Most Democratic senators will vote against Judge Brett Kavanaugh, President Trump’s Supreme Court nominee to replace Justice Anthony Kennedy.
But Sen. Cory Booker has taken his opposition to a new level, urging the Senate not to vote on Kavanaugh’s nomination until Special Counsel Robert Mueller’s investigation is over. And if that fails, the New Jersey Democrat has said, a Justice Kavanaugh should “recuse himself from any matter regarding this president” that will come before the Supreme Court.
Booker’s position—announced within a day of Kavanaugh’s nomination—puts the Judiciary Committee member and possible 2020 presidential contender at the leading edge of the progressive resistance to the pick, making him a key player in the escalating partisan warfare over Supreme Court nominees.
After the 2016 presidential elections, and Senate Majority Leader Mitch McConnell’s eight-month blockade of President Obama’s pick, Judge Merrick Garland, Democrats woke up to the realization that Republicans had done a much better job at rallying their base over the vacancy created by the death of Justice Antonin Scalia. Democratic strategists created a new group on the Left, Demand Justice, to try to counter the Right, raising millions of dollars for the Kavanaugh nomination.
Before Trump announced his pick, Democrats’ messaging strategy focused on abortion, warning that Kennedy, who upheld core protections found in Roe v. Wade, would be replaced by an antiabortion justice who would undermine that constitutional right.
Many Democrats, including Booker, are still hammering on that issue. But Booker has distinguished himself by also claiming that Kavanaugh would provide immunity in any potential legal clash between Mueller and Trump, arguing that Kavanaugh would be Trump’s “shield.”
“The president of the United States should not be able to pick the judge that will preside over questions involving his investigation,” said Booker in a recent press conference.
Some legal experts consider that a flawed argument. At issue are Kavanaugh’s views on executive power. While a member of independent counsel Kenneth Starr’s team, Kavanaugh believed that the president should be subject to criminal investigation.
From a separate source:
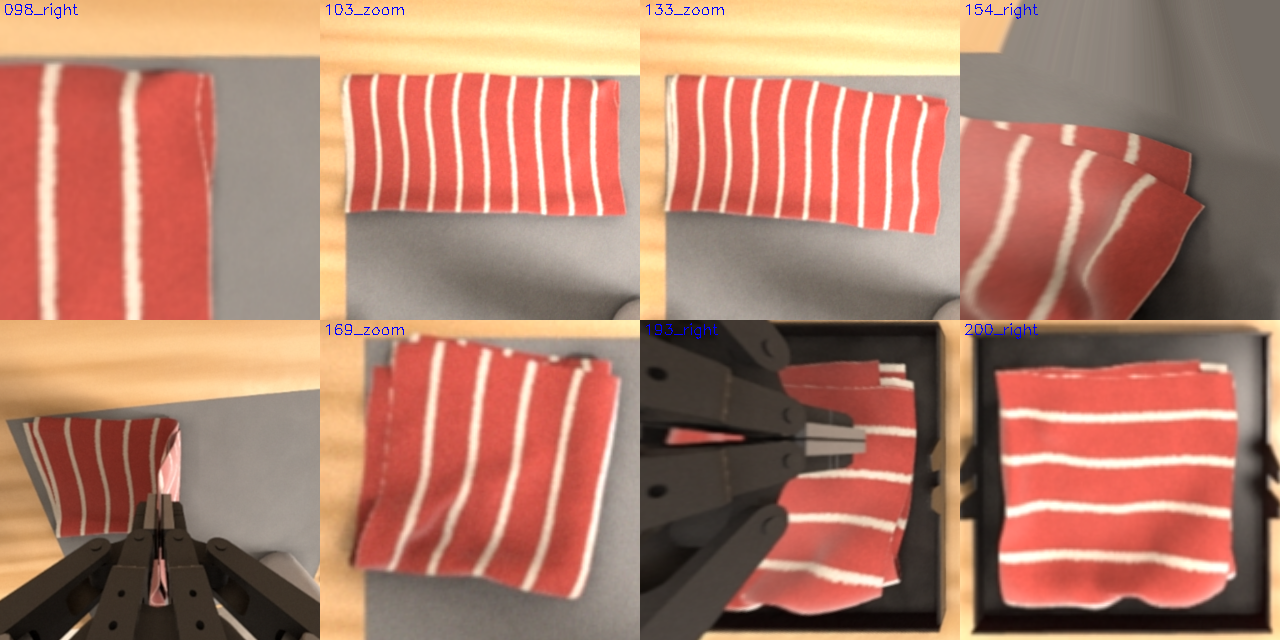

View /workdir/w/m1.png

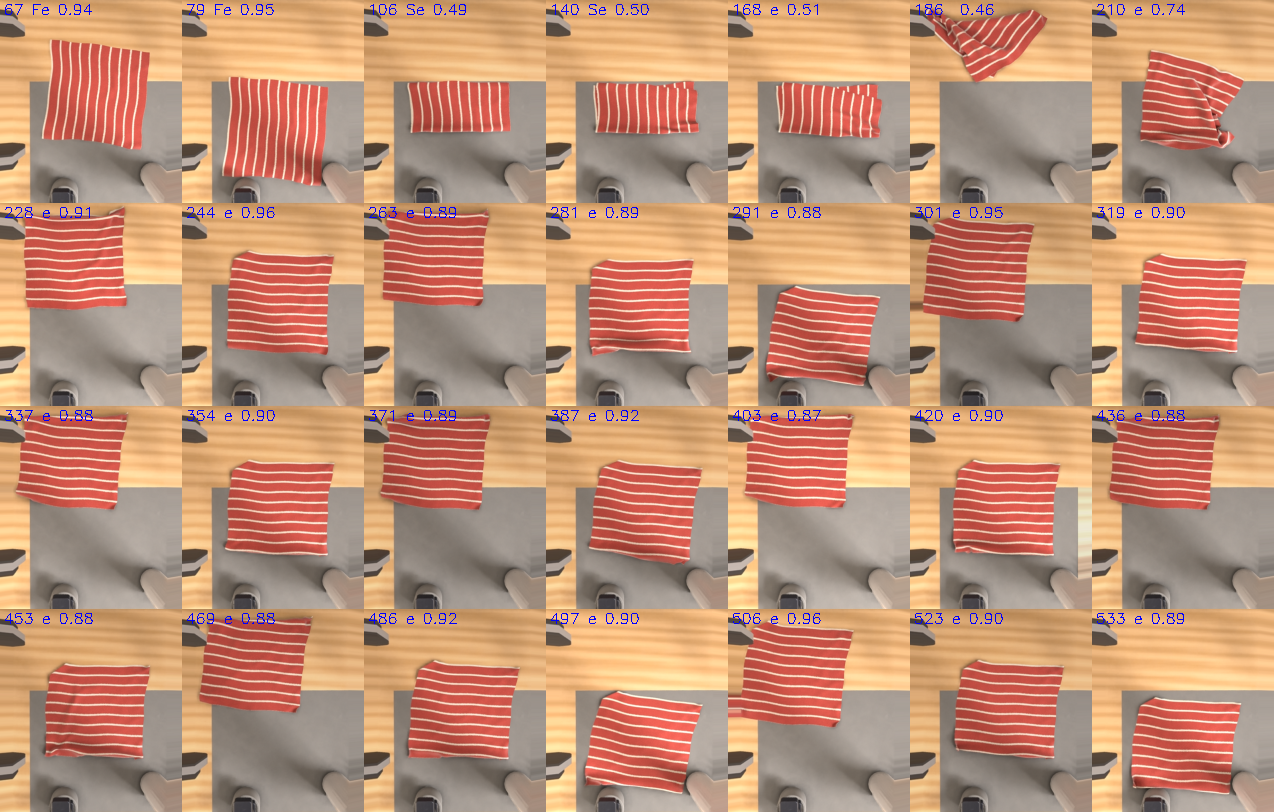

Later, after working as a top staffer for President George W. Bush, he wrote that the demands on the president were so high that Congress should consider passing legislation protecting the president from civil suits, criminal investigations, or criminal prosecutions, deferring litigation and investigations until the president is out of office.
“[T]he nation certainly would have been better off if President Clinton could have focused on Osama bin Laden without being distracted by the Paula Jones sexual-harassment case and its criminal-investigation offshoots,” he argued in a 2009 Minnesota Law Review article.
Democratic senators have cited that article in arguing that Kavanaugh believes that presidents are above the law, a claim he explicitly rejected then. (“If the President does something dastardly, the impeachment process is available,” he noted.) Some legal experts have taken his side.
“From a legal and constitutional perspective, Kavanaugh wasn’t saying that the courts should find that the president shouldn’t be investigated or indicted,” wrote Noah Feldman, a Harvard University Law professor and former clerk to U.S. Supreme Court Justice David Souter. “To the contrary. He was saying that Congress should pass a law ensuring that result, because without it, the president was open to being investigated—and maybe even indicted.”
In 1998, Kavanaugh signaled that he believed a sitting president can’t be indicted while in office, according to Politico. That position has been affirmed by the Justice Department under Presidents Nixon and Clinton.
In a statement, Booker claimed that any nomination of a Supreme Court justice by Trump now is “unacceptable because of the clear conflict of interest inherent in the president installing someone who could be the deciding vote on a number of potential issues from that investigation that could come before the Court.”
Republicans dismissed that idea.
“I don’t buy that,” said Sen. Lindsey Graham. “You make that argument, you can’t hear any challenge to any Trump policy because he appointed you, which is crazy.”
Booker says that a Justice Kavanaugh may have to decide a number of thorny questions between Mueller and Trump. In March, Mueller reportedly told Trump’s lawyers that he could issue a subpoena for the president to appear before a grand jury.
“Many elements of this investigation can now go before the Supreme Court,” Booker said. “Can a president be criminally indicted? Can a president pardon himself? Can a president end an investigation?”
Booker is widely viewed to have ambitions beyond the Senate. He’ll have a platform during the nominee’s hearing before the Senate Judiciary Committee to ask Kavanaugh how he would handle a case sparked by the special counsel investigation, setting up a moment that could greater endear him to the Democratic base.
Other Democratic senators in the 2020 caucus have more narrowly focused their opposition to Kavanaugh’s nomination to abortion. In a recent interview on PBS, Sen. Kamala Harris, who also serves on the Judiciary panel, said she would “definitely” ask Kavanaugh about whether he believes Roe v. Wade is “settled law.”
“Let's be clear about what this is about,” Harris said in a separate press conference. “It's about government taking on the decision about a woman and what she does with her body, instead of giving that woman and her family and her God the power to make the decision for herself.”